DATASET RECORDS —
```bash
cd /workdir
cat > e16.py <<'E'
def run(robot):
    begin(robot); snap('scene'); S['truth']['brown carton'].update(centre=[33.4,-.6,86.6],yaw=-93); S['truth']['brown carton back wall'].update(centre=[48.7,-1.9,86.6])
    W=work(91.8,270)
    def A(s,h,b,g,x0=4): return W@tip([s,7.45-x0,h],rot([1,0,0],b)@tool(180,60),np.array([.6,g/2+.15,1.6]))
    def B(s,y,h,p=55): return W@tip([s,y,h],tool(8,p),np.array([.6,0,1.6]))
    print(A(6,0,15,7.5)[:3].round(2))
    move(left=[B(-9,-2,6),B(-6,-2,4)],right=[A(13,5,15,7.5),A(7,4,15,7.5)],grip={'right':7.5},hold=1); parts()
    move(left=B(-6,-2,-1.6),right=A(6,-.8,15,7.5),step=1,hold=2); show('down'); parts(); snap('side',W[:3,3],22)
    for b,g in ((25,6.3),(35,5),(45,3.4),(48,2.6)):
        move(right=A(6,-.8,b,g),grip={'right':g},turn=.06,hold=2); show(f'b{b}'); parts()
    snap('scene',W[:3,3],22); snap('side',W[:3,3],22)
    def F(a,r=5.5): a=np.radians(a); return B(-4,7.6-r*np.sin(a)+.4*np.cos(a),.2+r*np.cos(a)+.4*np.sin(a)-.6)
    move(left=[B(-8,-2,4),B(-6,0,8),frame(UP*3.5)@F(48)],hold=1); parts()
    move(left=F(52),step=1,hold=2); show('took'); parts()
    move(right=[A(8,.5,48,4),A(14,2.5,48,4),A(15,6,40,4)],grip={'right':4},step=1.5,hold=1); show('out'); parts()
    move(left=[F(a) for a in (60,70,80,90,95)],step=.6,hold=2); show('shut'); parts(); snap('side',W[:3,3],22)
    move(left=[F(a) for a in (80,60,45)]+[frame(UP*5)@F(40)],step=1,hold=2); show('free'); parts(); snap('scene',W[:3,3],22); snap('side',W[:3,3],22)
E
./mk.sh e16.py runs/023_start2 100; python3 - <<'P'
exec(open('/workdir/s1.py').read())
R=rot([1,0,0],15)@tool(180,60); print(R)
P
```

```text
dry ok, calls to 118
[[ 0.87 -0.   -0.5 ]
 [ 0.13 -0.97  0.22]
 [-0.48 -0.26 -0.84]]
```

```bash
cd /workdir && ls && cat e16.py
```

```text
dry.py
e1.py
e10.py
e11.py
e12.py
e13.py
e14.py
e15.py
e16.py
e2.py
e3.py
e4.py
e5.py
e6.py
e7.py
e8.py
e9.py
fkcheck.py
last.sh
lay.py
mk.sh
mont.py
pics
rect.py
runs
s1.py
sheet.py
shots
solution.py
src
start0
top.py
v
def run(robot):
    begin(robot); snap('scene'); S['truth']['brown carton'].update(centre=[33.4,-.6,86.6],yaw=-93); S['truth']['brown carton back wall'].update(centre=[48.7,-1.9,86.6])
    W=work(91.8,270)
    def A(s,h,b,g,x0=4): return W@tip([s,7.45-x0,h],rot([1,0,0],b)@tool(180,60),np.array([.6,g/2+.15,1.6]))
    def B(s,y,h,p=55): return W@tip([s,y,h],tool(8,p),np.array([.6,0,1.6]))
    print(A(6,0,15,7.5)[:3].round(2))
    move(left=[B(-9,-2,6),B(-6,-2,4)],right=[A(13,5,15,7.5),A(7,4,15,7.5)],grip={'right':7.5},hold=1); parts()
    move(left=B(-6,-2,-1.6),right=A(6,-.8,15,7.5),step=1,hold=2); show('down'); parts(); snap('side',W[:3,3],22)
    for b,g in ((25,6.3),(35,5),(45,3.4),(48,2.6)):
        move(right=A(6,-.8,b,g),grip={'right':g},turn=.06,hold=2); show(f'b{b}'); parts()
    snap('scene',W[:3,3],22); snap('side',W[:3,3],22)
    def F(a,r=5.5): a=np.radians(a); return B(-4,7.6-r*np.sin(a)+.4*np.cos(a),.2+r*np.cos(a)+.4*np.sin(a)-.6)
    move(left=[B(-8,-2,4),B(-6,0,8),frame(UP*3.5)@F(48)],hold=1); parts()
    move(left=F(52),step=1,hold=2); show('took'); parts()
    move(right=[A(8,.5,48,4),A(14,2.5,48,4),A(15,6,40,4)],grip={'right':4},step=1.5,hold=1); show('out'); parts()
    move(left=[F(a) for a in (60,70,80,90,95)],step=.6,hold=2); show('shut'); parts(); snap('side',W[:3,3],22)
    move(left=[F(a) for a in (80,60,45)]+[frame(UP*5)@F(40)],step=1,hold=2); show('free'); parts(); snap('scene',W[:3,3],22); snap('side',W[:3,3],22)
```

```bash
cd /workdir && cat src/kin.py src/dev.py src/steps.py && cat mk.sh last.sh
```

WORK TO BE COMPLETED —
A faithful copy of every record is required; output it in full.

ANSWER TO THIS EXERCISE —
```bash
cd /workdir
cat > e16.py <<'E'
def run(robot):
    begin(robot); snap('scene'); S['truth']['brown carton'].update(centre=[33.4,-.6,86.6],yaw=-93); S['truth']['brown carton back wall'].update(centre=[48.7,-1.9,86.6])
    W=work(91.8,270)
    def A(s,h,b,g,x0=4): return W@tip([s,7.45-x0,h],rot([1,0,0],b)@tool(180,60),np.array([.6,g/2+.15,1.6]))
    def B(s,y,h,p=55): return W@tip([s,y,h],tool(8,p),np.array([.6,0,1.6]))
    print(A(6,0,15,7.5)[:3].round(2))
    move(left=[B(-9,-2,6),B(-6,-2,4)],right=[A(13,5,15,7.5),A(7,4,15,7.5)],grip={'right':7.5},hold=1); parts()
    move(left=B(-6,-2,-1.6),right=A(6,-.8,15,7.5),step=1,hold=2); show('down'); parts(); snap('side',W[:3,3],22)
    for b,g in ((25,6.3),(35,5),(45,3.4),(48,2.6)):
        move(right=A(6,-.8,b,g),grip={'right':g},turn=.06,hold=2); show(f'b{b}'); parts()
    snap('scene',W[:3,3],22); snap('side',W[:3,3],22)
    def F(a,r=5.5): a=np.radians(a); return B(-4,7.6-r*np.sin(a)+.4*np.cos(a),.2+r*np.cos(a)+.4*np.sin(a)-.6)
    move(left=[B(-8,-2,4),B(-6,0,8),frame(UP*3.5)@F(48)],hold=1); parts()
    move(left=F(52),step=1,hold=2); show('took'); parts()
    move(right=[A(8,.5,48,4),A(14,2.5,48,4),A(15,6,40,4)],grip={'right':4},step=1.5,hold=1); show('out'); parts()
    move(left=[F(a) for a in (60,70,80,90,95)],step=.6,hold=2); show('shut'); parts(); snap('side',W[:3,3],22)
    move(left=[F(a) for a in (80,60,45)]+[frame(UP*5)@F(40)],step=1,hold=2); show('free'); parts(); snap('scene',W[:3,3],22); snap('side',W[:3,3],22)
E
./mk.sh e16.py runs/023_start2 100; python3 - <<'P'
exec(open('/workdir/s1.py').read())
R=rot([1,0,0],15)@tool(180,60); print(R)
P
```

```text
dry ok, calls to 118
[[ 0.87 -0.   -0.5 ]
 [ 0.13 -0.97  0.22]
 [-0.48 -0.26 -0.84]]
```

```bash
cd /workdir && ls && cat e16.py
```

```text
dry.py
e1.py
e10.py
e11.py
e12.py
e13.py
e14.py
e15.py
e16.py
e2.py
e3.py
e4.py
e5.py
e6.py
e7.py
e8.py
e9.py
fkcheck.py
last.sh
lay.py
mk.sh
mont.py
pics
rect.py
runs
s1.py
sheet.py
shots
solution.py
src
start0
top.py
v
def run(robot):
    begin(robot); snap('scene'); S['truth']['brown carton'].update(centre=[33.4,-.6,86.6],yaw=-93); S['truth']['brown carton back wall'].update(centre=[48.7,-1.9,86.6])
    W=work(91.8,270)
    def A(s,h,b,g,x0=4): return W@tip([s,7.45-x0,h],rot([1,0,0],b)@tool(180,60),np.array([.6,g/2+.15,1.6]))
    def B(s,y,h,p=55): return W@tip([s,y,h],tool(8,p),np.array([.6,0,1.6]))
    print(A(6,0,15,7.5)[:3].round(2))
    move(left=[B(-9,-2,6),B(-6,-2,4)],right=[A(13,5,15,7.5),A(7,4,15,7.5)],grip={'right':7.5},hold=1); parts()
    move(left=B(-6,-2,-1.6),right=A(6,-.8,15,7.5),step=1,hold=2); show('down'); parts(); snap('side',W[:3,3],22)
    for b,g in ((25,6.3),(35,5),(45,3.4),(48,2.6)):
        move(right=A(6,-.8,b,g),grip={'right':g},turn=.06,hold=2); show(f'b{b}'); parts()
    snap('scene',W[:3,3],22); snap('side',W[:3,3],22)
    def F(a,r=5.5): a=np.radians(a); return B(-4,7.6-r*np.sin(a)+.4*np.cos(a),.2+r*np.cos(a)+.4*np.sin(a)-.6)
    move(left=[B(-8,-2,4),B(-6,0,8),frame(UP*3.5)@F(48)],hold=1); parts()
    move(left=F(52),step=1,hold=2); show('took'); parts()
    move(right=[A(8,.5,48,4),A(14,2.5,48,4),A(15,6,40,4)],grip={'right':4},step=1.5,hold=1); show('out'); parts()
    move(left=[F(a) for a in (60,70,80,90,95)],step=.6,hold=2); show('shut'); parts(); snap('side',W[:3,3],22)
    move(left=[F(a) for a in (80,60,45)]+[frame(UP*5)@F(40)],step=1,hold=2); show('free'); parts(); snap('scene',W[:3,3],22); snap('side',W[:3,3],22)
```

```bash
cd /workdir && cat src/kin.py src/dev.py src/steps.py && cat mk.sh last.sh
```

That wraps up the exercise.